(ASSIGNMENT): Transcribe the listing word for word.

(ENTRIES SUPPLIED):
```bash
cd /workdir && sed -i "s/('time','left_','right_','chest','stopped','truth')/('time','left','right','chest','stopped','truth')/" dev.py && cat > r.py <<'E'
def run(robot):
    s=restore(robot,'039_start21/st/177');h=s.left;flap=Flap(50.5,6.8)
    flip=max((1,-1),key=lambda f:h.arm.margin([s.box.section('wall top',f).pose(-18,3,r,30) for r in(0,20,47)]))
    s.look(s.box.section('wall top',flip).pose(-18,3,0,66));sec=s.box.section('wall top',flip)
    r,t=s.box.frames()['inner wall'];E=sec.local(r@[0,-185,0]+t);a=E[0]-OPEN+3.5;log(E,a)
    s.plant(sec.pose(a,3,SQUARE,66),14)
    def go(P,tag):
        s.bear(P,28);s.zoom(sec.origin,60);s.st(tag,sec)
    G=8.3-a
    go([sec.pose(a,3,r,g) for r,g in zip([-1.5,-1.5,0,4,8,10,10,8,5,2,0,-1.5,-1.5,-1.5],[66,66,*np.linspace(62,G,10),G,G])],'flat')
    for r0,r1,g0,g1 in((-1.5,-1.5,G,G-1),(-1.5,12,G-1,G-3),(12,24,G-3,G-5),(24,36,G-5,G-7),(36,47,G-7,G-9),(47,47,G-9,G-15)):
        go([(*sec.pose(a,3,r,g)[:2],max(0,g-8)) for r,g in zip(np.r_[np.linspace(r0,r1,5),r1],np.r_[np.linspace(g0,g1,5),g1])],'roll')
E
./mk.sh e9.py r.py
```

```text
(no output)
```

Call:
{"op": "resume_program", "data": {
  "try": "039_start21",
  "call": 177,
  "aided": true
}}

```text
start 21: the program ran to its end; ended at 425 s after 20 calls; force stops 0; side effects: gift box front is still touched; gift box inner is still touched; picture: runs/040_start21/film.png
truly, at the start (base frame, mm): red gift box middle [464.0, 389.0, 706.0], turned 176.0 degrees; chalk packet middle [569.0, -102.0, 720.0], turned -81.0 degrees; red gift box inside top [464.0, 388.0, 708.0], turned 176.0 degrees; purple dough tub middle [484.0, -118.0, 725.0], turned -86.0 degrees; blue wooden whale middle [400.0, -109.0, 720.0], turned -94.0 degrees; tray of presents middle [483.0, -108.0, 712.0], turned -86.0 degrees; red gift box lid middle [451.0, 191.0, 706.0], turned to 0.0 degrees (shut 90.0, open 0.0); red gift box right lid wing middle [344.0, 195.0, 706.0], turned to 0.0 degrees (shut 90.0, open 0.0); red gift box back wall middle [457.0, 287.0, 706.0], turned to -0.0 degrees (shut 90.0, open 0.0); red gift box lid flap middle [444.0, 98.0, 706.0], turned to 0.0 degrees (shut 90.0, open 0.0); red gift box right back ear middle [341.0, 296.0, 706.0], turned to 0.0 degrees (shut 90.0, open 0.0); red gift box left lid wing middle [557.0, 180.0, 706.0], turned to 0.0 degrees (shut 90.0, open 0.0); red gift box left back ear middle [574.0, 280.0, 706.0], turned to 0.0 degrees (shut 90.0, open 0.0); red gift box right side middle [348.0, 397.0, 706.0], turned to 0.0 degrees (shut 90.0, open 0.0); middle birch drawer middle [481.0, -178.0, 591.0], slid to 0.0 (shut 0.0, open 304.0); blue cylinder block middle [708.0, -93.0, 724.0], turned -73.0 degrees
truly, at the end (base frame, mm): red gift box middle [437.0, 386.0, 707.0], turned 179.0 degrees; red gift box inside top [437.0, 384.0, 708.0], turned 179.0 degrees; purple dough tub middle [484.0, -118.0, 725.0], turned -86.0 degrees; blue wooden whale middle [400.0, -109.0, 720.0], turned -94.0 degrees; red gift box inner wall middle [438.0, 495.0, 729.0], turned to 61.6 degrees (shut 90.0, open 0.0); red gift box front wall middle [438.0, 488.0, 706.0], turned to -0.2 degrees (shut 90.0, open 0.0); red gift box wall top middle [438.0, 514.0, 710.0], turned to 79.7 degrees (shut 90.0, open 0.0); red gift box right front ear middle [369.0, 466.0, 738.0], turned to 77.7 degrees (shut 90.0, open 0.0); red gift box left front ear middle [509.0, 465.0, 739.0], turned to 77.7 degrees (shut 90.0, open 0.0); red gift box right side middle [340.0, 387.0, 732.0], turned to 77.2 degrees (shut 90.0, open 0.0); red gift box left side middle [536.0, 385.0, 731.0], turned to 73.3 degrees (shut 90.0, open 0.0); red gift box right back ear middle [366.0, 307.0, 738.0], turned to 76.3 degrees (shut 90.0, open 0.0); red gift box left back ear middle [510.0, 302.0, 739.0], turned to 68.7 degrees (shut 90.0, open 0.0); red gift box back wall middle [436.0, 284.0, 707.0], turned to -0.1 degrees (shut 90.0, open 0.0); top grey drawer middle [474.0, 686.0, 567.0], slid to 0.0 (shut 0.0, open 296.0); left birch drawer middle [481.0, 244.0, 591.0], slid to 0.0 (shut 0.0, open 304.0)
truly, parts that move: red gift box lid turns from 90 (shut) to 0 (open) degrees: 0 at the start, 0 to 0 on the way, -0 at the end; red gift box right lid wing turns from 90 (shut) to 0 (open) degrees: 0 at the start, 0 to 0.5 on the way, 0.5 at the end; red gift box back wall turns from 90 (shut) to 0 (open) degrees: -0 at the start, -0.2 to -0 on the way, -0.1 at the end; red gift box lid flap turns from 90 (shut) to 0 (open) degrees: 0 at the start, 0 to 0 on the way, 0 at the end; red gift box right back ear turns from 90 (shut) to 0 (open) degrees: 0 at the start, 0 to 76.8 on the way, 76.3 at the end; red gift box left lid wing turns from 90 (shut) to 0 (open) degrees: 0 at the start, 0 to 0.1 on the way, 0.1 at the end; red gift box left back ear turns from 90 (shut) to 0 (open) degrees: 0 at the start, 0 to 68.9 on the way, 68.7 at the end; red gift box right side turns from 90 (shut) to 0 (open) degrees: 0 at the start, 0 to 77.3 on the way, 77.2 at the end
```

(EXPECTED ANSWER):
```bash
cd /workdir && sed -i "s/('time','left_','right_','chest','stopped','truth')/('time','left','right','chest','stopped','truth')/" dev.py && cat > r.py <<'E'
def run(robot):
    s=restore(robot,'039_start21/st/177');h=s.left;flap=Flap(50.5,6.8)
    flip=max((1,-1),key=lambda f:h.arm.margin([s.box.section('wall top',f).pose(-18,3,r,30) for r in(0,20,47)]))
    s.look(s.box.section('wall top',flip).pose(-18,3,0,66));sec=s.box.section('wall top',flip)
    r,t=s.box.frames()['inner wall'];E=sec.local(r@[0,-185,0]+t);a=E[0]-OPEN+3.5;log(E,a)
    s.plant(sec.pose(a,3,SQUARE,66),14)
    def go(P,tag):
        s.bear(P,28);s.zoom(sec.origin,60);s.st(tag,sec)
    G=8.3-a
    go([sec.pose(a,3,r,g) for r,g in zip([-1.5,-1.5,0,4,8,10,10,8,5,2,0,-1.5,-1.5,-1.5],[66,66,*np.linspace(62,G,10),G,G])],'flat')
    for r0,r1,g0,g1 in((-1.5,-1.5,G,G-1),(-1.5,12,G-1,G-3),(12,24,G-3,G-5),(24,36,G-5,G-7),(36,47,G-7,G-9),(47,47,G-9,G-15)):
        go([(*sec.pose(a,3,r,g)[:2],max(0,g-8)) for r,g in zip(np.r_[np.linspace(r0,r1,5),r1],np.r_[np.linspace(g0,g1,5),g1])],'roll')
E
./mk.sh e9.py r.py
```

```text
(no output)
```

Call:
{"op": "resume_program", "data": {
  "try": "039_start21",
  "call": 177,
  "aided": true
}}

```text
start 21: the program ran to its end; ended at 425 s after 20 calls; force stops 0; side effects: gift box front is still touched; gift box inner is still touched; picture: runs/040_start21/film.png
truly, at the start (base frame, mm): red gift box middle [464.0, 389.0, 706.0], turned 176.0 degrees; chalk packet middle [569.0, -102.0, 720.0], turned -81.0 degrees; red gift box inside top [464.0, 388.0, 708.0], turned 176.0 degrees; purple dough tub middle [484.0, -118.0, 725.0], turned -86.0 degrees; blue wooden whale middle [400.0, -109.0, 720.0], turned -94.0 degrees; tray of presents middle [483.0, -108.0, 712.0], turned -86.0 degrees; red gift box lid middle [451.0, 191.0, 706.0], turned to 0.0 degrees (shut 90.0, open 0.0); red gift box right lid wing middle [344.0, 195.0, 706.0], turned to 0.0 degrees (shut 90.0, open 0.0); red gift box back wall middle [457.0, 287.0, 706.0], turned to -0.0 degrees (shut 90.0, open 0.0); red gift box lid flap middle [444.0, 98.0, 706.0], turned to 0.0 degrees (shut 90.0, open 0.0); red gift box right back ear middle [341.0, 296.0, 706.0], turned to 0.0 degrees (shut 90.0, open 0.0); red gift box left lid wing middle [557.0, 180.0, 706.0], turned to 0.0 degrees (shut 90.0, open 0.0); red gift box left back ear middle [574.0, 280.0, 706.0], turned to 0.0 degrees (shut 90.0, open 0.0); red gift box right side middle [348.0, 397.0, 706.0], turned to 0.0 degrees (shut 90.0, open 0.0); middle birch drawer middle [481.0, -178.0, 591.0], slid to 0.0 (shut 0.0, open 304.0); blue cylinder block middle [708.0, -93.0, 724.0], turned -73.0 degrees
truly, at the end (base frame, mm): red gift box middle [437.0, 386.0, 707.0], turned 179.0 degrees; red gift box inside top [437.0, 384.0, 708.0], turned 179.0 degrees; purple dough tub middle [484.0, -118.0, 725.0], turned -86.0 degrees; blue wooden whale middle [400.0, -109.0, 720.0], turned -94.0 degrees; red gift box inner wall middle [438.0, 495.0, 729.0], turned to 61.6 degrees (shut 90.0, open 0.0); red gift box front wall middle [438.0, 488.0, 706.0], turned to -0.2 degrees (shut 90.0, open 0.0); red gift box wall top middle [438.0, 514.0, 710.0], turned to 79.7 degrees (shut 90.0, open 0.0); red gift box right front ear middle [369.0, 466.0, 738.0], turned to 77.7 degrees (shut 90.0, open 0.0); red gift box left front ear middle [509.0, 465.0, 739.0], turned to 77.7 degrees (shut 90.0, open 0.0); red gift box right side middle [340.0, 387.0, 732.0], turned to 77.2 degrees (shut 90.0, open 0.0); red gift box left side middle [536.0, 385.0, 731.0], turned to 73.3 degrees (shut 90.0, open 0.0); red gift box right back ear middle [366.0, 307.0, 738.0], turned to 76.3 degrees (shut 90.0, open 0.0); red gift box left back ear middle [510.0, 302.0, 739.0], turned to 68.7 degrees (shut 90.0, open 0.0); red gift box back wall middle [436.0, 284.0, 707.0], turned to -0.1 degrees (shut 90.0, open 0.0); top grey drawer middle [474.0, 686.0, 567.0], slid to 0.0 (shut 0.0, open 296.0); left birch drawer middle [481.0, 244.0, 591.0], slid to 0.0 (shut 0.0, open 304.0)
truly, parts that move: red gift box lid turns from 90 (shut) to 0 (open) degrees: 0 at the start, 0 to 0 on the way, -0 at the end; red gift box right lid wing turns from 90 (shut) to 0 (open) degrees: 0 at the start, 0 to 0.5 on the way, 0.5 at the end; red gift box back wall turns from 90 (shut) to 0 (open) degrees: -0 at the start, -0.2 to -0 on the way, -0.1 at the end; red gift box lid flap turns from 90 (shut) to 0 (open) degrees: 0 at the start, 0 to 0 on the way, 0 at the end; red gift box right back ear turns from 90 (shut) to 0 (open) degrees: 0 at the start, 0 to 76.8 on the way, 76.3 at the end; red gift box left lid wing turns from 90 (shut) to 0 (open) degrees: 0 at the start, 0 to 0.1 on the way, 0.1 at the end; red gift box left back ear turns from 90 (shut) to 0 (open) degrees: 0 at the start, 0 to 68.9 on the way, 68.7 at the end; red gift box right side turns from 90 (shut) to 0 (open) degrees: 0 at the start, 0 to 77.3 on the way, 77.2 at the end
```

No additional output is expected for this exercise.